As we walked back to camp, our group was enthusiastically reflecting on our most recent experience. Each and every one of us agreed, that final challenge of letting go had been both the most difficult and the most rewarding.

Letting go is hard.

Practicing forgiveness requires a lot of letting go. As a recovering drug addict, there is one person in my life who needs forgiveness more than any other. That person is me.

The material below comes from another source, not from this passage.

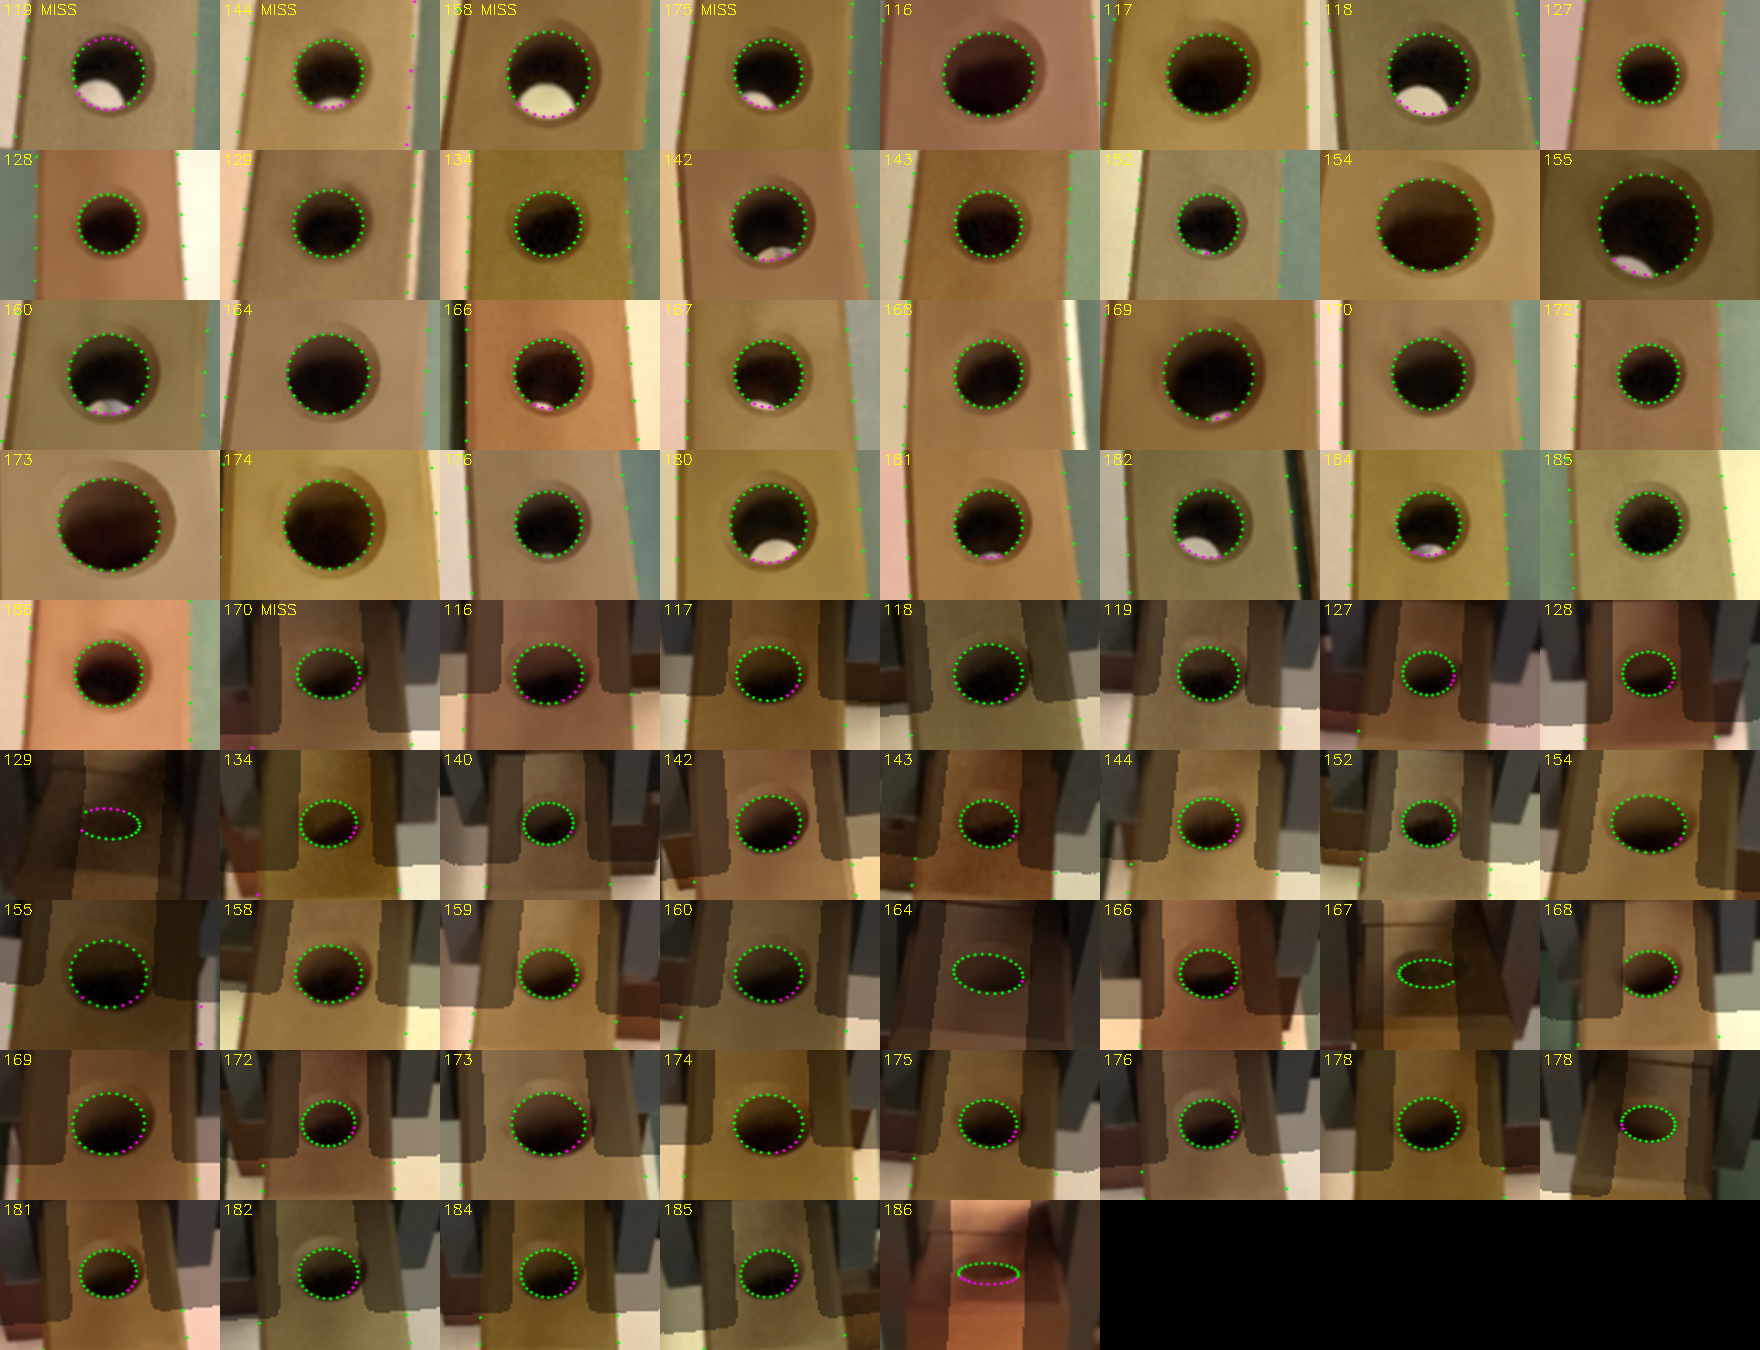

Unlike many recovering addicts I know, I cannot point to any traumatic event or series of events in my life that led me to use drugs. No violence. No abuse. No history of addiction. Nothing.

At times I’ve wished there was something I could blame for my addiction. Some significant event that I could point to as the reason for my disease. Something that would help me and the people in my life understand what happened.

The level of frustration I have experienced as the result of not having some thing to blame for my addiction reached a boiling point as I worked step nine. The ninth step is the one that involves making direct amends to those we harmed in active addiction.

After working the step together with my sponsor, his advice was simple but direct. The first person to whom I needed to make amends was me. I needed to let go of the whys of my addiction. I needed to ask myself for forgiveness for all I had done. Then, I had to forgive myself.

The process of forgiving myself was like standing on that platform all those years ago. There was a prize in plain sight, but it seemed just barely out of reach. I didn’t know that I would be able to reach it, but I had to try. I had to let go and try.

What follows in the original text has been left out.